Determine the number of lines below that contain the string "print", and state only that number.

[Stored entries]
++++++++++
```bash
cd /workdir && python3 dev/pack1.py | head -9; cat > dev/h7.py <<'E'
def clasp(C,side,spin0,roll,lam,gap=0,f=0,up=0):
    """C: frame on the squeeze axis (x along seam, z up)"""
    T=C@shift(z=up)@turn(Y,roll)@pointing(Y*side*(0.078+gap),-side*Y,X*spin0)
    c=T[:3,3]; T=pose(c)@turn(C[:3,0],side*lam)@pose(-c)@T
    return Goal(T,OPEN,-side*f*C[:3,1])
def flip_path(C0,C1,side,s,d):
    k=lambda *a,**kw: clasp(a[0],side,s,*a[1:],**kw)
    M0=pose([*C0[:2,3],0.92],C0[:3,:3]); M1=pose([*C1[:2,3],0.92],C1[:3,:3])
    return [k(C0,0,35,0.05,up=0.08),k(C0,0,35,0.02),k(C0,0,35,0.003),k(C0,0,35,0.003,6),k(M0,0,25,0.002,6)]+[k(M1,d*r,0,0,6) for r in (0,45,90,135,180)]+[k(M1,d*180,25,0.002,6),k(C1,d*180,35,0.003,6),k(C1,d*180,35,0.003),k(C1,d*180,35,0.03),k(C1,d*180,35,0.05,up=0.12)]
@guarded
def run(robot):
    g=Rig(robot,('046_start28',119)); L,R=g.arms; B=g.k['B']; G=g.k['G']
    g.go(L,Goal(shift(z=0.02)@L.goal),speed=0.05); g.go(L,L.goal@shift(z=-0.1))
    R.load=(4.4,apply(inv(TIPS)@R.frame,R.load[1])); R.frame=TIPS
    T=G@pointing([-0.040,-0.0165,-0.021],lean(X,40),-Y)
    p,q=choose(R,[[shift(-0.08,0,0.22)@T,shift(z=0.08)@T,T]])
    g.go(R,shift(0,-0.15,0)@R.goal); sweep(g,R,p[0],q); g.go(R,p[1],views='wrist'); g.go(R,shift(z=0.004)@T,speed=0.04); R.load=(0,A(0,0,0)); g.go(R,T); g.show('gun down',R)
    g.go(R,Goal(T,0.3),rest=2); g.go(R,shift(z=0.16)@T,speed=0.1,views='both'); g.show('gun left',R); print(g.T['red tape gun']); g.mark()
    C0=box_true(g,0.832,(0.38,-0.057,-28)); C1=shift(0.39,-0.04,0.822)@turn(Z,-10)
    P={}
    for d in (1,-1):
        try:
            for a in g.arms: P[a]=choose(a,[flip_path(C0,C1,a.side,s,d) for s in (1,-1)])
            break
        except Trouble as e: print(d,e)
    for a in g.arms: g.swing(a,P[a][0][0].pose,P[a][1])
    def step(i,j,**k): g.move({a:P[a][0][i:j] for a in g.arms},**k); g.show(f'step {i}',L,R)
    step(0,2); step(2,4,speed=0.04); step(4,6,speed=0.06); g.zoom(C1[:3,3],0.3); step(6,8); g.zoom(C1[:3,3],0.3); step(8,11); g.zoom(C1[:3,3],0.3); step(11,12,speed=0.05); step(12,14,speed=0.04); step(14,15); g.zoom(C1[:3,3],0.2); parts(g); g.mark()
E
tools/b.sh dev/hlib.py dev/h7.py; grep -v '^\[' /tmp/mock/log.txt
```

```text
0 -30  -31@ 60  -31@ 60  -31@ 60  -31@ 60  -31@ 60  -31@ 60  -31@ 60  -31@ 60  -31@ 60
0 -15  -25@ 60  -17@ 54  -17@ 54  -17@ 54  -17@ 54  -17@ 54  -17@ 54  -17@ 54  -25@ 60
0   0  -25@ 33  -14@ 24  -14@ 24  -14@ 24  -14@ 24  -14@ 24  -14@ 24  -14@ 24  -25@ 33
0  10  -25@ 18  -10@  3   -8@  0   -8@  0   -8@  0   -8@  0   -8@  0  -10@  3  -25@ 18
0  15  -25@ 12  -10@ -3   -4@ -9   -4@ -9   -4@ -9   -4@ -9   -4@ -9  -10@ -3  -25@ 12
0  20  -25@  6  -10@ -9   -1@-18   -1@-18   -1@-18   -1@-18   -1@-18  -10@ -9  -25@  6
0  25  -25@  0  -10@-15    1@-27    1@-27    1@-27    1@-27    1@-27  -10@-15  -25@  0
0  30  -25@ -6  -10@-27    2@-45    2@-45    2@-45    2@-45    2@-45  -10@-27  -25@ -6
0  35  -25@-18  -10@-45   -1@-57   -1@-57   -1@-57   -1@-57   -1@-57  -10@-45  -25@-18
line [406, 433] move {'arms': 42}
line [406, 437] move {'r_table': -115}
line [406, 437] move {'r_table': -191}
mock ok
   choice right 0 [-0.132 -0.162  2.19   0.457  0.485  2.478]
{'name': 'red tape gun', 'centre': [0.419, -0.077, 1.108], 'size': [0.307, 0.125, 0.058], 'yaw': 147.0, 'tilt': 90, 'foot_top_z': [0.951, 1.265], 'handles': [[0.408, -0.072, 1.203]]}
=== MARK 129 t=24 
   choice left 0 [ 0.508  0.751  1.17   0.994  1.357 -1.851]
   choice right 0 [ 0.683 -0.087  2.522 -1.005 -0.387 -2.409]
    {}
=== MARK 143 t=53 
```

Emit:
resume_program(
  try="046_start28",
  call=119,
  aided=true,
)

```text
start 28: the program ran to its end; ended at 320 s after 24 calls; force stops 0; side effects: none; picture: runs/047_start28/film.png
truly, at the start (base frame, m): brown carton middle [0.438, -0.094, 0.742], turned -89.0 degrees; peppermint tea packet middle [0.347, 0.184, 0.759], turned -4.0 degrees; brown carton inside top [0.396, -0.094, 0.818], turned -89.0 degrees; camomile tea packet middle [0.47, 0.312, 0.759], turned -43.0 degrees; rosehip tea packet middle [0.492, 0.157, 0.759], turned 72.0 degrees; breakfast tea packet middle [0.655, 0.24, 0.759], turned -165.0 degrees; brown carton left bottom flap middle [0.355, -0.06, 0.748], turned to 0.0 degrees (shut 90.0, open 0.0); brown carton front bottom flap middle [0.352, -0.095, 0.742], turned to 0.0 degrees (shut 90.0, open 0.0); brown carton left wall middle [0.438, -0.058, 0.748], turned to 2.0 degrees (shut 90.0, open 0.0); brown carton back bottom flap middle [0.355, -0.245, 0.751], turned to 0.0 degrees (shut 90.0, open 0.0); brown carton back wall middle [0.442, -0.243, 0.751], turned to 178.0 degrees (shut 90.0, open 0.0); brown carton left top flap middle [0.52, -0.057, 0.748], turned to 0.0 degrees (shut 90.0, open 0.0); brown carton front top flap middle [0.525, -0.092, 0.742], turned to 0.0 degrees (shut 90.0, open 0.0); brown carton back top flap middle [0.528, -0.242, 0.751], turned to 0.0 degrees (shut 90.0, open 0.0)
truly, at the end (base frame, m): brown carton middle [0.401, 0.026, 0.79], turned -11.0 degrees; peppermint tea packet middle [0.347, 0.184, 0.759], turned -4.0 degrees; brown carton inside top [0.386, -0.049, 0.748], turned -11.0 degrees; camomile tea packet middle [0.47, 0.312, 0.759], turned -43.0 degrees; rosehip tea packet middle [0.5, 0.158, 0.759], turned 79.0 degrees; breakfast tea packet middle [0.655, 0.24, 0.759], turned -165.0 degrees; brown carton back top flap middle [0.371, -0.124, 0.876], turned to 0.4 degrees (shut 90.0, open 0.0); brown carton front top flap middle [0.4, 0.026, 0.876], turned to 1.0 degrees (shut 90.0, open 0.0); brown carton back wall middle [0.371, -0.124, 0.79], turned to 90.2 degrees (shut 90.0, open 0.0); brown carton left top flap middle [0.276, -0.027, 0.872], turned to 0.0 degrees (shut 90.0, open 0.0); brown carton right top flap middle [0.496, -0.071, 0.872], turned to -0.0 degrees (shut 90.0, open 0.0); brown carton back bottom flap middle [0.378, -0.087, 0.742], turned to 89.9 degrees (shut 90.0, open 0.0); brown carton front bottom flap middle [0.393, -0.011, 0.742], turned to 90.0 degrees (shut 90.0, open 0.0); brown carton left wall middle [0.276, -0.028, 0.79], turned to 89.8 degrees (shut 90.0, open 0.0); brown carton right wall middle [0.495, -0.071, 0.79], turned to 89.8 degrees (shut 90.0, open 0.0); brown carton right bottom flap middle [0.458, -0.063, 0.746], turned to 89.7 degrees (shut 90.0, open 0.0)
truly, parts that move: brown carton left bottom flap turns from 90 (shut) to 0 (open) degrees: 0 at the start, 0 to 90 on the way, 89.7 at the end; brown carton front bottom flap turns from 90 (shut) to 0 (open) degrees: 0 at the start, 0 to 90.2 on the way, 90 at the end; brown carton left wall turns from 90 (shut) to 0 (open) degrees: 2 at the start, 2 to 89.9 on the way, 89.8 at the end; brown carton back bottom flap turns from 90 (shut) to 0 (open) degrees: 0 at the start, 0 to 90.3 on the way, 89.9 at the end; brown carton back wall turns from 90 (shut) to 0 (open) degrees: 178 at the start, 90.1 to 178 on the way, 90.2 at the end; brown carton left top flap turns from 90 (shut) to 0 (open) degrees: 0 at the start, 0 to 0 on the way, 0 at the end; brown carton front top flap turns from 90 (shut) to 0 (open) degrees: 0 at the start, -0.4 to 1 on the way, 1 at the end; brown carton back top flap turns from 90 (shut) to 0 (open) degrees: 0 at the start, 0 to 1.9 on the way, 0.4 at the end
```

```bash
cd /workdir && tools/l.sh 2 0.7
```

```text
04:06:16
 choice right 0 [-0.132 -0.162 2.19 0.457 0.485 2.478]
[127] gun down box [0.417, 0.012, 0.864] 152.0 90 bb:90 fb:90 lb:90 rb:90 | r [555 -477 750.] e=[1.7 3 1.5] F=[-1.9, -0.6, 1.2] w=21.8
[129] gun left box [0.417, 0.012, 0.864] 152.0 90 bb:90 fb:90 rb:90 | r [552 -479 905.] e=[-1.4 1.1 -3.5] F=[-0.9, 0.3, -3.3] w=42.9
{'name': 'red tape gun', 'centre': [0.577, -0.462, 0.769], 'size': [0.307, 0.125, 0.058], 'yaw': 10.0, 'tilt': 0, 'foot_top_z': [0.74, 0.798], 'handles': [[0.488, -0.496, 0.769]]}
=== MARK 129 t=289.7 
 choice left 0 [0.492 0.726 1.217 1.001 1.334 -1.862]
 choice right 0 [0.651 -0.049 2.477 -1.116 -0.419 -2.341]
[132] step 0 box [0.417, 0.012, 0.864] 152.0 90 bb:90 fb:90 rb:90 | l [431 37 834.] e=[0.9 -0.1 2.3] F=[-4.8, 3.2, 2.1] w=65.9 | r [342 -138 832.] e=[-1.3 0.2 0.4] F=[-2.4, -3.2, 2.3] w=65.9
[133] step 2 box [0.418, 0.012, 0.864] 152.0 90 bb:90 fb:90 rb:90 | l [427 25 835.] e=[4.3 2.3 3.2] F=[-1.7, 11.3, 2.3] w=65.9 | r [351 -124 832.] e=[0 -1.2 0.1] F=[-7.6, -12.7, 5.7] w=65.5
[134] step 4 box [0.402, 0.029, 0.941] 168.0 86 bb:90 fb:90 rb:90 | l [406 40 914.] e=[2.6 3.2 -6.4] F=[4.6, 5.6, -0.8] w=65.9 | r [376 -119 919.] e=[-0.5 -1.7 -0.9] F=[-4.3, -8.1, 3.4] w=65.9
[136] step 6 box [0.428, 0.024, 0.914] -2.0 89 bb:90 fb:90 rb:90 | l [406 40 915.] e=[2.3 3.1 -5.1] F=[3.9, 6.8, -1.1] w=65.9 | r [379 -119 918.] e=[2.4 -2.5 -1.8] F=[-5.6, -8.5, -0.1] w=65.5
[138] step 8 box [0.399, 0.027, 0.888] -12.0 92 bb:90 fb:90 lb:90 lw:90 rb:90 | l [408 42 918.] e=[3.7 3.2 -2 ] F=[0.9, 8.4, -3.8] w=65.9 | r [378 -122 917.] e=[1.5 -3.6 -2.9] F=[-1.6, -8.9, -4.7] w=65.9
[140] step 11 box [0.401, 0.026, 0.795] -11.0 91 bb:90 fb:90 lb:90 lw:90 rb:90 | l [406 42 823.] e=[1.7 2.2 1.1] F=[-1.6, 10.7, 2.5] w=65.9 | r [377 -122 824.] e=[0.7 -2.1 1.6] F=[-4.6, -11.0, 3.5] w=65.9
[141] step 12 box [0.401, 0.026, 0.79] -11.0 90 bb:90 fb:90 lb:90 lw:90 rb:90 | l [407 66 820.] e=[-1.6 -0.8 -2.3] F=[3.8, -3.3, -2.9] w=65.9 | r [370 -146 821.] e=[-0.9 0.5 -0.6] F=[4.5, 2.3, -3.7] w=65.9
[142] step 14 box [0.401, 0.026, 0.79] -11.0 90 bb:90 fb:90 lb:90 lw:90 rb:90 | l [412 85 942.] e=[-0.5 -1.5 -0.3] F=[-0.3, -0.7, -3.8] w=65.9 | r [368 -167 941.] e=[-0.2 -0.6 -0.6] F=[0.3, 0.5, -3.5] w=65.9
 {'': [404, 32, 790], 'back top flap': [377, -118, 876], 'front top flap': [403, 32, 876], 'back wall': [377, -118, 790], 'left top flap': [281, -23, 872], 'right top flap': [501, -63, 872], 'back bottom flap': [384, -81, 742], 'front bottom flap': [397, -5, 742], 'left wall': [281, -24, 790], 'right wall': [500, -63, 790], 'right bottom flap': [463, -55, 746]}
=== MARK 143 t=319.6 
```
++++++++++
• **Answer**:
2